AIVD steeds meer in rol van ‘politie die alles mag’

De Algemene Inlichtingen- en Veiligheidsdienst (AIVD) richt zich steeds vaker op criminele netwerken die de democratische rechtsstaat ondermijnen. Twee toezichthouders, de Toetsingscommissie Inzet Bevoegdheden (TIB) en de Commissie van Toezicht op de Inlichtingen- en Veiligheidsdiensten (CTIVD), waarschuwen dat de dienst hierbij haar bevoegdheden overschrijdt. In een brief aan de minister van Binnenlandse Zaken uiten zij hun zorgen over een onwenselijke vermenging van opsporing en inlichtingenwerk.

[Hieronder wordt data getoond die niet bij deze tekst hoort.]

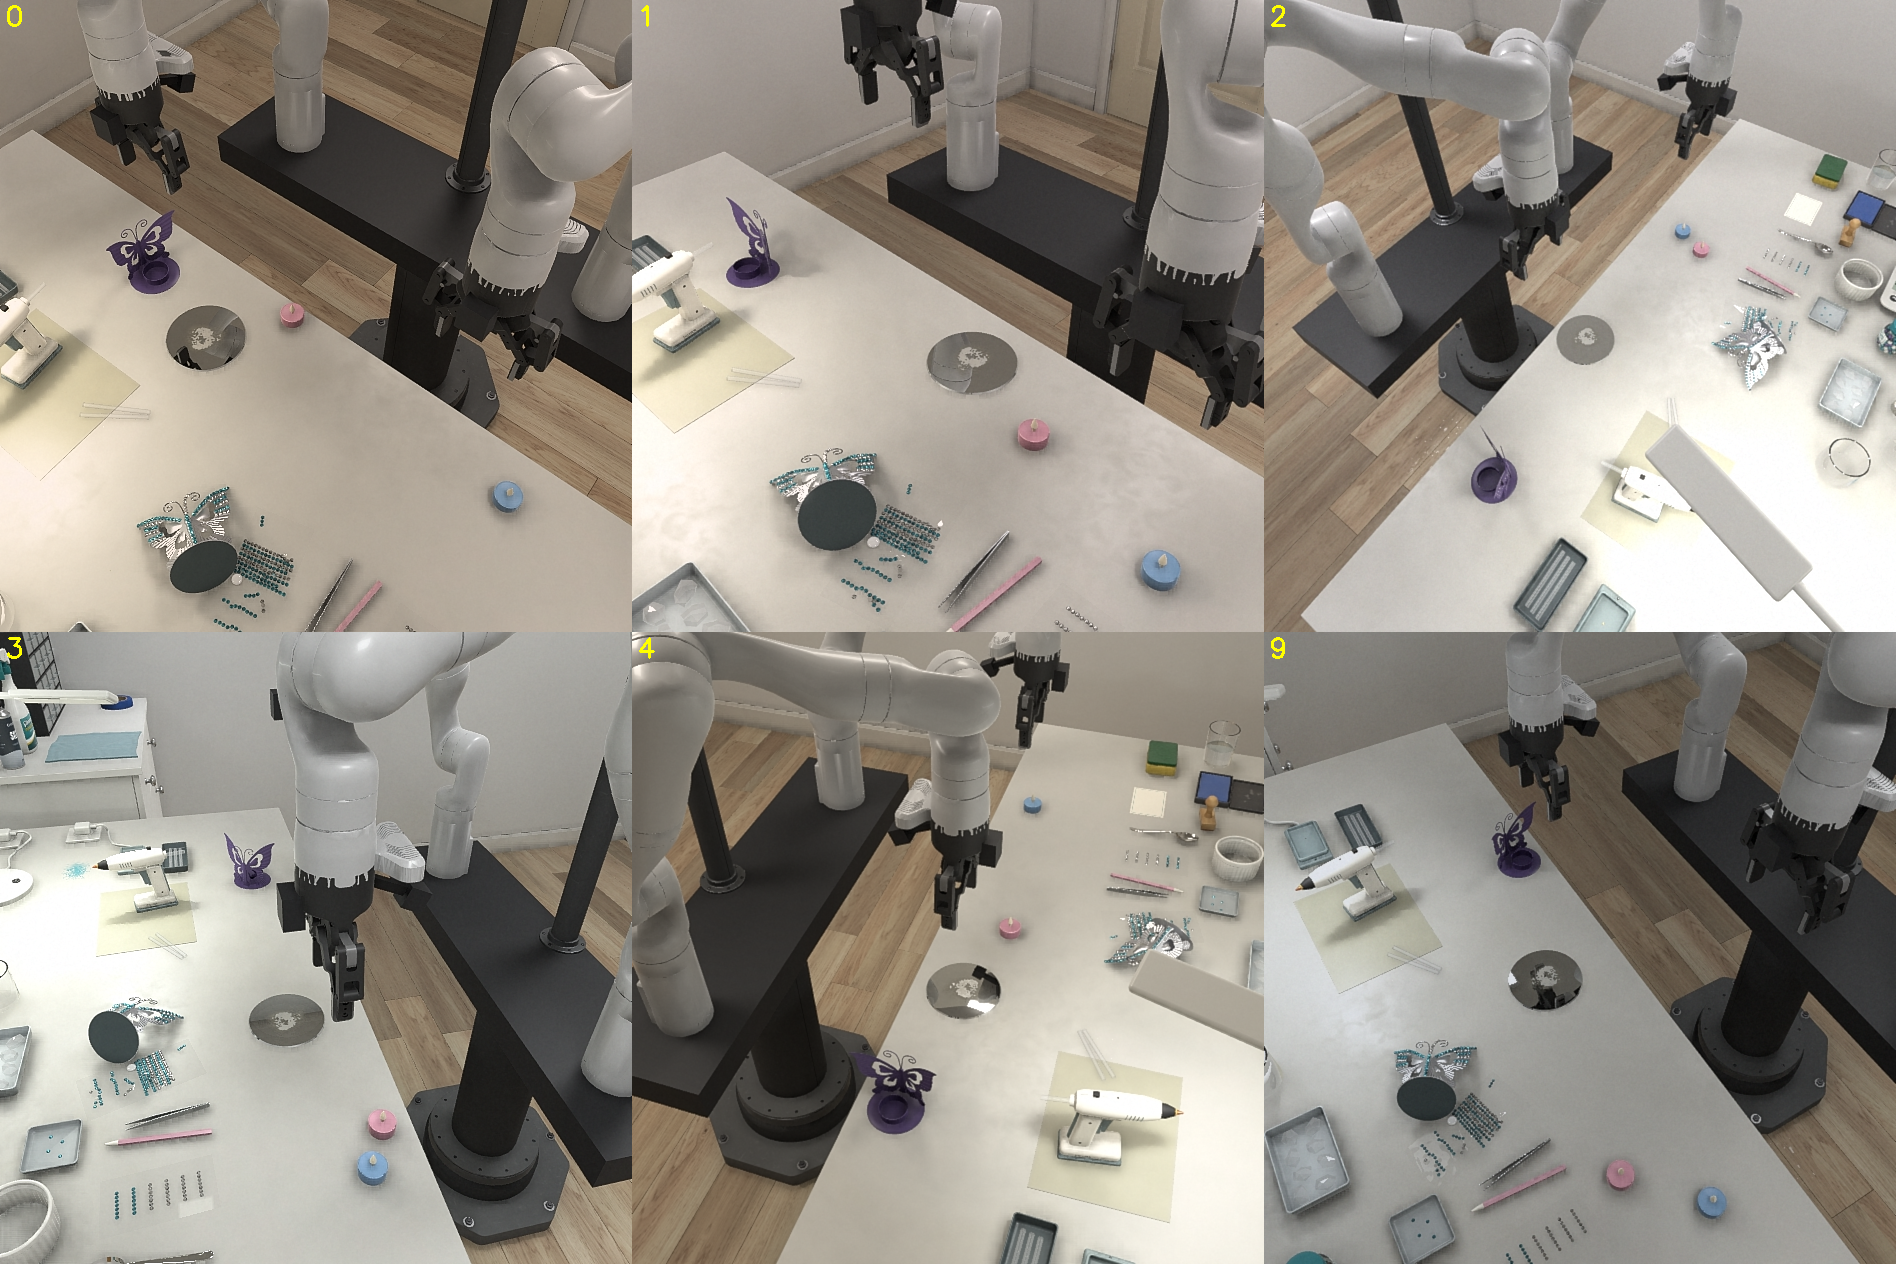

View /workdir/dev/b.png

In Nederland zijn opsporingstaken belegd bij instanties zoals de politie, de FIOD en de Rijksrecherche. De AIVD verzamelt inlichtingen, maar heeft ruimere bevoegdheden, zoals afluisteren zonder directe verdenking. Volgens de CTIVD en TIB vervaagt deze scheiding, waardoor fundamentele rechten van burgers onder druk komen te staan.
“We zien dat de AIVD zich steeds meer bezighoudt met het criminele domein”, zegt Kristel Koese, secretaris-directeur van de CTIVD. “Soms is dat begrijpelijk, zoals bij dreigingen richting advocaten of journalisten, maar we signaleren ook een glijdende schaal waarbij personen zonder duidelijke dreiging worden onderzocht.”
TIB-voorzitter Anne Mieke Zwaneveld stelt dat de AIVD verzoeken indient voor afluisteroperaties en hackacties die eigenlijk bij de politie horen. “Sommige verzoeken keuren wij af omdat ze niet rechtmatig zijn.”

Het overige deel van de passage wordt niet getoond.